Infamous Quests LLC
- Company type: Private
- Founded: 2012
- Headquarters: Syracuse, NY, United States
- Key people: Steven Alexander, Shawn Mills, James Broom
- Products: Quest for Infamy Order of Thorne
- Website: www.infamous-quests.com

= Infamous Quests =

Independent video game developer

Infamous Quests is an independent video game developer, known for developing adventure games. It was founded in 2012 by Steven Alexander and Shawn Mills who previously founded Infamous Adventures, an amateur game development company that remade old Sierra Entertainment adventure games of the early 1990s. The two chose to form Infamous Quests in order to separate it from their free fan-remake development company and in 2012 they announced Quest for Infamy, an adventure RPG made with Adventure Game Studio where the player assumes the role of the morally gray William Roehm. The developers raised $63,281 on Kickstarter to produce Quest For Infamy, and in June 2014 the game made Time Magazine's 20 Video Games To Watch for Summer 2014 list.
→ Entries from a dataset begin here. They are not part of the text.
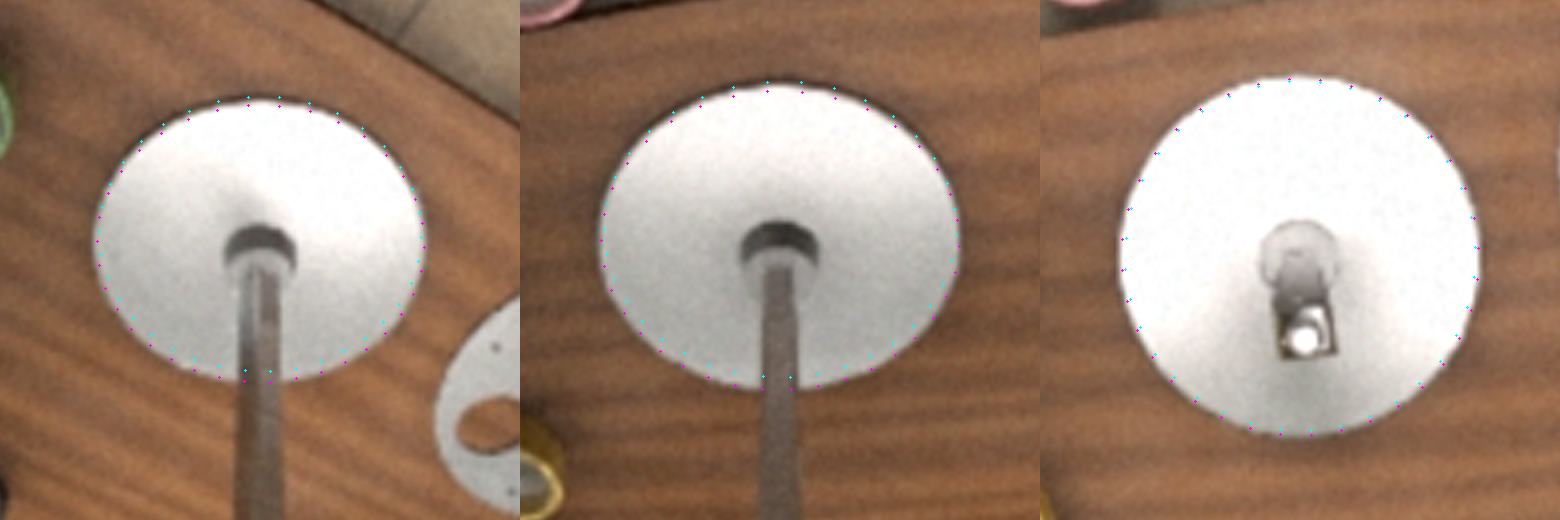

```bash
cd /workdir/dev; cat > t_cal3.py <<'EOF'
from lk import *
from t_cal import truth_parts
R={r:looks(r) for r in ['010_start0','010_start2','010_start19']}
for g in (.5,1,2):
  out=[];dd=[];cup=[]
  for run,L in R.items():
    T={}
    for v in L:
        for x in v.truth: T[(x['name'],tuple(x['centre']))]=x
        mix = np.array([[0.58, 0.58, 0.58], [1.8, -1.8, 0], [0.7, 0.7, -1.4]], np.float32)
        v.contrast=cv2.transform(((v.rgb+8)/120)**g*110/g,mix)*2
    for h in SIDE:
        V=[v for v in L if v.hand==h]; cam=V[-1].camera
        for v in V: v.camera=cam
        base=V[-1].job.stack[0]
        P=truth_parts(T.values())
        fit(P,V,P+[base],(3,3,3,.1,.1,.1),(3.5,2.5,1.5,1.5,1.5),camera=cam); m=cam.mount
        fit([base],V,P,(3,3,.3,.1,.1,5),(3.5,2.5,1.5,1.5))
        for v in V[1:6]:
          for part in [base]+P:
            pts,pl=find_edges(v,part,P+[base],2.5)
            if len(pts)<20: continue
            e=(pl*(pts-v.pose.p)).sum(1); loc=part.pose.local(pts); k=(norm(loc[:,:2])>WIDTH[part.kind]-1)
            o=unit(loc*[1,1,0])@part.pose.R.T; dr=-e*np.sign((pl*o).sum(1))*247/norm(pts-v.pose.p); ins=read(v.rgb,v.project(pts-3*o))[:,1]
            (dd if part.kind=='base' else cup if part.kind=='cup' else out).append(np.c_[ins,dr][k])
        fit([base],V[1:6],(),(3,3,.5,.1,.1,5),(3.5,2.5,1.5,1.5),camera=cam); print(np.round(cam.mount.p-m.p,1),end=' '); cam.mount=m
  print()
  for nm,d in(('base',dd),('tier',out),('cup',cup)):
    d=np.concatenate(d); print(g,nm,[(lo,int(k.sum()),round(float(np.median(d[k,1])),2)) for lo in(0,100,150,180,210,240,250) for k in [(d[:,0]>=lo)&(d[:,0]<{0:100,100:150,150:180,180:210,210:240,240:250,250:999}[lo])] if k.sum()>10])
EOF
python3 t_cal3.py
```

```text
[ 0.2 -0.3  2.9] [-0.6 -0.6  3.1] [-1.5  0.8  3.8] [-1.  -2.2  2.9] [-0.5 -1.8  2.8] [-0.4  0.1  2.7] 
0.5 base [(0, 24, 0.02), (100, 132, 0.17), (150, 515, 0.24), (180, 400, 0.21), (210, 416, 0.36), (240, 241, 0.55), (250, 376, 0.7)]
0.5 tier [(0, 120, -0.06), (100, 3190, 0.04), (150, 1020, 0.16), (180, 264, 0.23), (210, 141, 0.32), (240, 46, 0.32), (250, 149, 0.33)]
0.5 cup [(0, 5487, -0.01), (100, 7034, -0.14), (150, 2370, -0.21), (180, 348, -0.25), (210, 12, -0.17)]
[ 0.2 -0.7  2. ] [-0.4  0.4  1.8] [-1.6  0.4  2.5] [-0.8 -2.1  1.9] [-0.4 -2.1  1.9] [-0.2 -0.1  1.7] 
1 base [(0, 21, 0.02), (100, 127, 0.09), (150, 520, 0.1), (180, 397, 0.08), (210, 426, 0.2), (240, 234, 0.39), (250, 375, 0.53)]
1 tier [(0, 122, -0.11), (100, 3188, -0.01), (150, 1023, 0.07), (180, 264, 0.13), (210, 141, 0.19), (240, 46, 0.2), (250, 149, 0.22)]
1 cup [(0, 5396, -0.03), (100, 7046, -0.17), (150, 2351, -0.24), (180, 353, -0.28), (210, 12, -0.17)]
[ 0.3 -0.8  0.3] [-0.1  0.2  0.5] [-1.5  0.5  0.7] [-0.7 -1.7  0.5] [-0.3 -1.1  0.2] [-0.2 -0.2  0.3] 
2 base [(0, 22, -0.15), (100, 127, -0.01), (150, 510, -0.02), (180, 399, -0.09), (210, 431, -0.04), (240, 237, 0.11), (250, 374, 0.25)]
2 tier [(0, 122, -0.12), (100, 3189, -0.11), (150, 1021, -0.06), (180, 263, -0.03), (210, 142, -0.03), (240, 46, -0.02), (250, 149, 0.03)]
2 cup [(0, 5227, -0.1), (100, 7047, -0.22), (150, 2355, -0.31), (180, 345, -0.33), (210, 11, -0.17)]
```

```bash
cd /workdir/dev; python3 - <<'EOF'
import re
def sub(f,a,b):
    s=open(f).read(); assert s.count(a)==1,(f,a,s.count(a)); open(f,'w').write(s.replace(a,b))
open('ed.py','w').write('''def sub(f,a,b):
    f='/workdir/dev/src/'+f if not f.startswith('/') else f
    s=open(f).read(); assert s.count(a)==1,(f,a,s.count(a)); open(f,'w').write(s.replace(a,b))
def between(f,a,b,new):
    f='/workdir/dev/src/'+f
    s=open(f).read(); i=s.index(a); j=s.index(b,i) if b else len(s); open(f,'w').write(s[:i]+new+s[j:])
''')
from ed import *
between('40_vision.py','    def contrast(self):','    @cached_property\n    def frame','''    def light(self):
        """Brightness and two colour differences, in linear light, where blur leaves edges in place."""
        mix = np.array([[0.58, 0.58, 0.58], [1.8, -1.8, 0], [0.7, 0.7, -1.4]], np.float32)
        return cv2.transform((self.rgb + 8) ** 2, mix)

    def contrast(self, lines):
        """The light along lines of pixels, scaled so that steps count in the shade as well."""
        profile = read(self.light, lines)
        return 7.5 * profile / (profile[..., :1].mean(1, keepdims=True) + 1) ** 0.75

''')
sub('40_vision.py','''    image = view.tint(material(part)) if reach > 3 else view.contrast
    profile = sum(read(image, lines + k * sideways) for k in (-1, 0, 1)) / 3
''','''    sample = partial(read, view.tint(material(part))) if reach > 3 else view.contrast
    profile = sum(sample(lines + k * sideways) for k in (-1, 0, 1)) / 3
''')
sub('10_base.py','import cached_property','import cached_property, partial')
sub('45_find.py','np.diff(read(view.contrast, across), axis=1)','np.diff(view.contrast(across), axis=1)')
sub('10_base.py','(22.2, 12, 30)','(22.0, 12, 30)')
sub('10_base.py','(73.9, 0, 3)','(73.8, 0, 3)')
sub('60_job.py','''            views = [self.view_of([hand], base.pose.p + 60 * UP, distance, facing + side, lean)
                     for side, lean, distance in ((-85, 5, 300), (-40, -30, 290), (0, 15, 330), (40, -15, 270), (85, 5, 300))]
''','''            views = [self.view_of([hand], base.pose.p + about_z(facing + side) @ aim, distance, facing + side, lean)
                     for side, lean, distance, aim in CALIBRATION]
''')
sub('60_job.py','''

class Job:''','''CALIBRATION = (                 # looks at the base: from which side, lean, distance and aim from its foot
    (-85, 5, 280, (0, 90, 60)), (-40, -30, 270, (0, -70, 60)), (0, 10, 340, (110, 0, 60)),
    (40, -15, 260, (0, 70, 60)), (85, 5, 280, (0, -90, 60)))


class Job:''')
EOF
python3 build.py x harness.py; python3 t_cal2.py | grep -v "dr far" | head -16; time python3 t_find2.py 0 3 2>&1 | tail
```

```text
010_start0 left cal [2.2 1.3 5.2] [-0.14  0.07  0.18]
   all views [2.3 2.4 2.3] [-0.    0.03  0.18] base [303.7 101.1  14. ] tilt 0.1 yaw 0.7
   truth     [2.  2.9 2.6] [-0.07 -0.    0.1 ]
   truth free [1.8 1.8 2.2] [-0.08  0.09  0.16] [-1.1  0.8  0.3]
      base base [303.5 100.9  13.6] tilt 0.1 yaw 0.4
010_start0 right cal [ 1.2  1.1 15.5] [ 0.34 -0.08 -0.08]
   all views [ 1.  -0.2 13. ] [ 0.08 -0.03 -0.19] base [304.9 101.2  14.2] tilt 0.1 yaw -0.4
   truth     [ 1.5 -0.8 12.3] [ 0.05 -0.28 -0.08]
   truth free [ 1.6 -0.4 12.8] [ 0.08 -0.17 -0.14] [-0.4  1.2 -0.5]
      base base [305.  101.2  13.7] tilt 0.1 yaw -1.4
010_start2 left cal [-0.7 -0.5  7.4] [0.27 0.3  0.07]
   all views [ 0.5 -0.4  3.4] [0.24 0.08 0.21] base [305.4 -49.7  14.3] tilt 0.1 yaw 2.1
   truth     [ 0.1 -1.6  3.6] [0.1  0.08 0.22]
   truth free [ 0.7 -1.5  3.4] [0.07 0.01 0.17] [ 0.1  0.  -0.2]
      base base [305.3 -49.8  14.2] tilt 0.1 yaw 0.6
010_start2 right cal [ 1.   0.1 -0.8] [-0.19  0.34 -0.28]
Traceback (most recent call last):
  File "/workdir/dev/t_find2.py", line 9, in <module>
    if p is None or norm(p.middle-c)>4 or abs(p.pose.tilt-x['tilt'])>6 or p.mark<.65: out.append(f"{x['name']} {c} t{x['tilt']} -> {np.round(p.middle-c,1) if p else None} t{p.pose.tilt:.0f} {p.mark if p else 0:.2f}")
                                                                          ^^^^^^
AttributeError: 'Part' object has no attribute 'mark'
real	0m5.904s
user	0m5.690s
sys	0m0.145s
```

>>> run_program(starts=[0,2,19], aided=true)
Quest for Infamy was released in 2014 and in March 2015 the company announced two new game titles, Order of the Thorne: The King's Challenge, a point and click adventure game that is the first in a planned anthology series of games, and a prequel to Quest for Infamy, titled Quest for Infamy: Roehm to Ruin.

== Quest for Infamy ==

Quest for Infamy is a point and click adventure RPG created for Windows, Mac OS X and Linux, inspired by Sierra's Quest for Glory series. Gameplay revolves around the player assuming the role of one of three anti-heroes, a brigand, rogue, or sorcerer. Reception for the game has been mixed to positive. Quest for Infamy was released on July 7, 2014, for commercial distribution through Steam, publisher Phoenix Online Studios, and GOG.com.

It was nominated for the 2014 Indie Game of the Year at IndieDB, where it was one of the top 100 nominations. The game received several nominations at the AGS Awards, winning 4 awards including Best Character Lead, Best Puzzles, Best Music & Sounds and Best Gameplay. It was also nominated for Best Writing (Comedy) at the Aggie Awards at Adventure Gamers.

== Order of the Thorne and Roehm to Ruin ==

Following the announcement of their existence in March 2015, Infamous Quests launched a Kickstarter campaign to fund the completion of the two titles. On May 3, 2015, the campaign succeeded, bringing the team $30,944 plus additional funds via PayPal, allowing them to announce a third game, Order of the Thorne: Fortress of Fire as well as the two promised by the initial campaign pitch. Order of the Thorne: The King's Challenge was released early in 2016, delivering on the first title committed to by the crowd-funding campaign.